Highlights
- Dropping context between discovery and demo kills momentum.
- Broken SDR-to-AE handoffs erode buyer trust.
- Over-automation or lack of personalization weakens engagement.
- Misaligned sales and marketing leaves AEs undersupported.
Introduction
What happens after a lead becomes “sales qualified” is just as important, if not more, than what happens
before. Too often, companies celebrate SQL as if it were the finish line, when in reality it’s just the
beginning of the most delicate stage of the buyer journey. A single misstep, whether it’s a sloppy handoff, a
generic demo, or a lack of consistent follow-up, can stall momentum and kill even the most promising deals.
In this roundup post, 12 thought leaders share their perspectives on the biggest mistakes companies make once a
lead is sales qualified and what causes deals to die in the pipeline. Their insights highlight common pitfalls
and practical ways to prevent SQLs from slipping away.
Here’s Our Expert Panel
- Tara McGillicuddy
- Abby Roberts
- Stefan Komlos
- André Solomon
- Martin Lerda
- Jason Mashak
- Anuradha Wadhwani
- Vicki Apodaca
- Todd Hagopian
- Joy Gendusa
- Krysta Cathey
- Kevin Payne
#1 Tara McGillicuddy
One of the most common and costly mistakes companies make after a lead becomes qualified… is failing to carry
forward the value uncovered during the discovery call into the demo experience. Too often, discovery is treated
as a checkbox activity rather than a strategic opportunity to understand the customer’s pain, upcoming
initiatives, and success metrics. Then, when it’s time for the demo, the SME or solution consultant walks in
cold— armed with features but not context. This results in a generic one-size-fits-all demo that misses the
mark. If the customer doesn’t see how the solution solves their specific problem, the momentum stalls.
Author Bio
Tara McGillicuddy is a Senior Enablement Instructional Designer at ESO who specializes in sales enablement and
instructional design for customer-facing teams. You can connect with Tara over LinkedIn.
#2 Abby Roberts
The biggest mistake companies make is treating their marketing-to-sales pipelines overly mechanistically,
creating trust and communication breakdowns between marketing and sales teams at handover. Leads aren’t widgets,
and pipelines aren’t conveyor belts on a factory floor moving smoothly from one area to the next. So, for sales
to follow up on promising SQLs, they need to believe that SQLs are worth their time in the first place. The only
way to do that is through regular human interaction and trust-building between teams.
Author Bio
As the former Head of Datasite Insights and Global Editor of Mergermarket, Abby Roberts has over 20 years of
experience in creating data-driven research and storytelling. Her expertise lies in filling commercial funnels,
informing product roadmaps, and opening C-suite doors. Keep up with Abby over LinkedIn.
#3 Stefan Komlos
The biggest mistake I see is companies relaxing the moment a lead is marked as “sales qualified.” It’s almost
like they think the finish line has been crossed, when in reality the relationship is still fragile. What
usually happens next is a sudden tone shift — the discovery calls that felt personal and curious get replaced by
canned pitches and a rush to close. That’s where deals go to die. Buyers don’t walk away because the product
isn’t good; they walk away because the trust they were starting to feel disappears. The through-line has to be
consistency. The same listening, attention, and human touch that earned the lead needs to carry through the
entire sales process. If the handoff feels seamless, momentum builds. If it feels like a switch, momentum dies.
Author Bio
Stefan Komlos is a community and brand strategist with over a decade leading engagement and marketing
strategies in the video game industry. He is the author of Community 3.0: The End of the Engagement Trap, a book
on building loyal communities that last. He helps organizations connect authentically with audiences at the
moments where trust matters most. You can connect with Stefan on LinkedIn.
#4 André Solomon
One of the most common — and costly — breakdowns in the sales process happens during the SDR → AE handoff.
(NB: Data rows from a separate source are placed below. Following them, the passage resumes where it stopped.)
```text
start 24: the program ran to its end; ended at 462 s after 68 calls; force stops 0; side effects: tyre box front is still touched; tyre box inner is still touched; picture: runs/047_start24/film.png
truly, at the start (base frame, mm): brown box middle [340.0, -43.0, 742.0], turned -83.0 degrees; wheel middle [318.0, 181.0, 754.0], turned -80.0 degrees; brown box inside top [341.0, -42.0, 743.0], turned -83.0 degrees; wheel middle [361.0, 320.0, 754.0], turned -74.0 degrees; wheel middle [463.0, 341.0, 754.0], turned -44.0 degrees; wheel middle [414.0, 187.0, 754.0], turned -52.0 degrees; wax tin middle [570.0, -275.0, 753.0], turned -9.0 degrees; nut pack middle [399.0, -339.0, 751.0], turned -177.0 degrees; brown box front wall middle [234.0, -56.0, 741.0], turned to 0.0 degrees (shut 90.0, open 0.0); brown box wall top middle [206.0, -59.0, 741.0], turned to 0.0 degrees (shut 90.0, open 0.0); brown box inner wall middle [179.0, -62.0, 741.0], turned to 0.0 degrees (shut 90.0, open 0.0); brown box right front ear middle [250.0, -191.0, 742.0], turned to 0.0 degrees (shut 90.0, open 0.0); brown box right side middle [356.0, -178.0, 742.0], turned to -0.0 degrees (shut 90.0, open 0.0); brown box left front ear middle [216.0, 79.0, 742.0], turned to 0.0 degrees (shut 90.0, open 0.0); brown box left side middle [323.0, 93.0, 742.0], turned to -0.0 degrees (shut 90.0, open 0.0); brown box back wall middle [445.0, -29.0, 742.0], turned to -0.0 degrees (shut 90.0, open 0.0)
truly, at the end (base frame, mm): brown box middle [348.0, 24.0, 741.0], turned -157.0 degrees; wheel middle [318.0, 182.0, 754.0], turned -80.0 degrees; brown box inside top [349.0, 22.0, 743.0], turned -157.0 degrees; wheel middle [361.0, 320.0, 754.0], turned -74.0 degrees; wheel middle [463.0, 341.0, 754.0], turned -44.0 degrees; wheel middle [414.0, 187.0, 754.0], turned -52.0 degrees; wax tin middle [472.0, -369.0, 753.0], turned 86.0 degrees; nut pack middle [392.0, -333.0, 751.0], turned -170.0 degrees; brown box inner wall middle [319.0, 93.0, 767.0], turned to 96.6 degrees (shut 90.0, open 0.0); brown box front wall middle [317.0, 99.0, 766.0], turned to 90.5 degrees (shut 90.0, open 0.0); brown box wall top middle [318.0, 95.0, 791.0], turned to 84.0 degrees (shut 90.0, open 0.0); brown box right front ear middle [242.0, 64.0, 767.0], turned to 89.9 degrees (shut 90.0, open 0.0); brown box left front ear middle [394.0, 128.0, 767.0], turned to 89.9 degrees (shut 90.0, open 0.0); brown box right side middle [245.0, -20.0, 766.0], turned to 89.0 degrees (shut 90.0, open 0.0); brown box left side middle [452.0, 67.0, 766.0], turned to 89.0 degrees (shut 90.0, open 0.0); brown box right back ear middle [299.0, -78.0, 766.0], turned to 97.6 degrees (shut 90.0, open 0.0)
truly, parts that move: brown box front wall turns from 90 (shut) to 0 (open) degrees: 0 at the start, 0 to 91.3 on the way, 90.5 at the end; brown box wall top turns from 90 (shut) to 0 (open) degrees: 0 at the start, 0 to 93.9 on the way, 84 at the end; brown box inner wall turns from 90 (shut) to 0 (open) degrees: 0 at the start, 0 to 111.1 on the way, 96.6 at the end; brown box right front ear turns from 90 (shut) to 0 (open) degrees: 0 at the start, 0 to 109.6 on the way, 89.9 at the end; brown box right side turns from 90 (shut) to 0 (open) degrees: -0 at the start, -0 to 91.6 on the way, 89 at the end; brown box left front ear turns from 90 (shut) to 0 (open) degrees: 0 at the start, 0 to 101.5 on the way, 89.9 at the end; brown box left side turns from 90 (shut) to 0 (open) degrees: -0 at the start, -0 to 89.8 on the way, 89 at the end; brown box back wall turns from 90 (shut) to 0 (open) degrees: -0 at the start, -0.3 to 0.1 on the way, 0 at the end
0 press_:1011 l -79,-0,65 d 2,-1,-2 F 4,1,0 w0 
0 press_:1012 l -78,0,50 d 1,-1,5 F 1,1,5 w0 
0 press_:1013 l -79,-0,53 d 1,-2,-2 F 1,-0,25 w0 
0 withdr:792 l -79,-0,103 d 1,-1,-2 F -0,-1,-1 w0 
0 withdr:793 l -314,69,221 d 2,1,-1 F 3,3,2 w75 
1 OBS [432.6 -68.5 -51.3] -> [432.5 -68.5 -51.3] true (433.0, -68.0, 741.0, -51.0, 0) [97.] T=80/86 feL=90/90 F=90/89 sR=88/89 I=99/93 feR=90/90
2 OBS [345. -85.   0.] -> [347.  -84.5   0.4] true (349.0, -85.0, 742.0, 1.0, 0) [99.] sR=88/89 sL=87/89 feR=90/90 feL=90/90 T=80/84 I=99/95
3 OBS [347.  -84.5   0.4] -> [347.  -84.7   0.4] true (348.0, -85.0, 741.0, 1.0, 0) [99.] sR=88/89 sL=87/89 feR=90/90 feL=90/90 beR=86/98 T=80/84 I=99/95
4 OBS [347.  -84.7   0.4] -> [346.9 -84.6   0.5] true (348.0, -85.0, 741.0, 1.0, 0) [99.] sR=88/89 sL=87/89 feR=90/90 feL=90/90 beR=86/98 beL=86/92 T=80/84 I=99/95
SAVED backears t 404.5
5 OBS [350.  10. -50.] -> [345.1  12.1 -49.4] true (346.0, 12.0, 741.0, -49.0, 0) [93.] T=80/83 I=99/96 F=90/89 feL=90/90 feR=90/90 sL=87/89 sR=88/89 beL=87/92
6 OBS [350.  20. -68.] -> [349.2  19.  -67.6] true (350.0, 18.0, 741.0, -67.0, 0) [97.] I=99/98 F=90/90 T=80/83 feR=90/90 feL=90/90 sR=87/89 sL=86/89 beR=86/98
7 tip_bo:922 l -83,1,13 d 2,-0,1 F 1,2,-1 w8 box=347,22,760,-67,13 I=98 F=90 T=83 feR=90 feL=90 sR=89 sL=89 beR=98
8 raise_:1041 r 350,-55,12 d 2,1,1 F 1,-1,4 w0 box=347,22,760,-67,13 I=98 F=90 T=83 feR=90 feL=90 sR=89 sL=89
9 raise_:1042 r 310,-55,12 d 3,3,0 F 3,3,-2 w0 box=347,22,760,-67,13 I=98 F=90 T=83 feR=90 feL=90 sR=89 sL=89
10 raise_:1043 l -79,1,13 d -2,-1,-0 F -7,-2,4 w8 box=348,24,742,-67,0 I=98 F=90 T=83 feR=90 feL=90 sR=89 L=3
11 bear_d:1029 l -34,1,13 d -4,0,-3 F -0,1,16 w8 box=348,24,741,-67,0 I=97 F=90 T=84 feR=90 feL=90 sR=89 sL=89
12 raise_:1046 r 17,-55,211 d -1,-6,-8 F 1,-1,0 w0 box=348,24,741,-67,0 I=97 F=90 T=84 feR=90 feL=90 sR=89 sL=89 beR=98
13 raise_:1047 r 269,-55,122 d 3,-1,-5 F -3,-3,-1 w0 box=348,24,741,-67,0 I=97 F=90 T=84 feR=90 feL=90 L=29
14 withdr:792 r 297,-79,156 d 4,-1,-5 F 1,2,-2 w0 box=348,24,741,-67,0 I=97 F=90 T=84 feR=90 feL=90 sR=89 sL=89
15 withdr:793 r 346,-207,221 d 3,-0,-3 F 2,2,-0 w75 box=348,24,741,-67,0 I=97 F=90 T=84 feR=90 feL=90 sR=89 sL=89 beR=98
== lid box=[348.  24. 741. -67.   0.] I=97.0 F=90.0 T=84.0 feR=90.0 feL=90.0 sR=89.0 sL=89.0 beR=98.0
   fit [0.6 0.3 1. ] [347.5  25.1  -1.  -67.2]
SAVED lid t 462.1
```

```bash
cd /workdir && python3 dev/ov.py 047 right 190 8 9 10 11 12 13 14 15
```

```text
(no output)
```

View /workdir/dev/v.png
Here’s the pattern I see: The SDR invests time building rapport and securing a meeting. The prospect arrives
expecting continuity. Instead, the AE enters cold — and the SDR is nowhere to be seen. The prospect feels misled
or “handed off,” and trust is weakened. This moment, while small, often derails otherwise strong opportunities.
A best practice I recommend is to make the handoff a designed experience: The SDR joins the initial call. They
introduce the AE in a natural, trust-transferring way. Once rapport is established, the SDR steps out, leaving
the AE to deepen discovery. This simple shift prevents drop-off, preserves momentum, and signals professionalism
to the buyer.
Author Bio
Andre is a seasoned sales enablement professional with over 11 years of experience. He views enablement as the
art of bringing people together, building clarity, and guiding teams to succeed. His philosophy is rooted in
enabling, not enforcing — empowering people with the tools, skills, and confidence they need to deliver real
business impact. Get in touch with Andre over LinkedIn.
#5 Martin Lerda
For me, what kills deals is the wrong balance between automations and personalized follow-up. In some cases,
there’s too much automation and the real 1:1 follow-up gets lost, which makes the prospect lose interest. But at
the same time, the lack of automated follow-up leaves the correct tracking entirely up to the salesperson and,
in cases where they handle a high volume of deals, they tend to prioritize the ones they trust the most or the
biggest ones—leaving many other deals to die as well.
Author Bio
Martin Lerda is the Outbound Marketing Manager at Atom and an Outbound & AI Strategist in B2B marketing. He
builds scalable, data-driven outbound programs and AI-enabled workflows to drive pipeline and revenue growth.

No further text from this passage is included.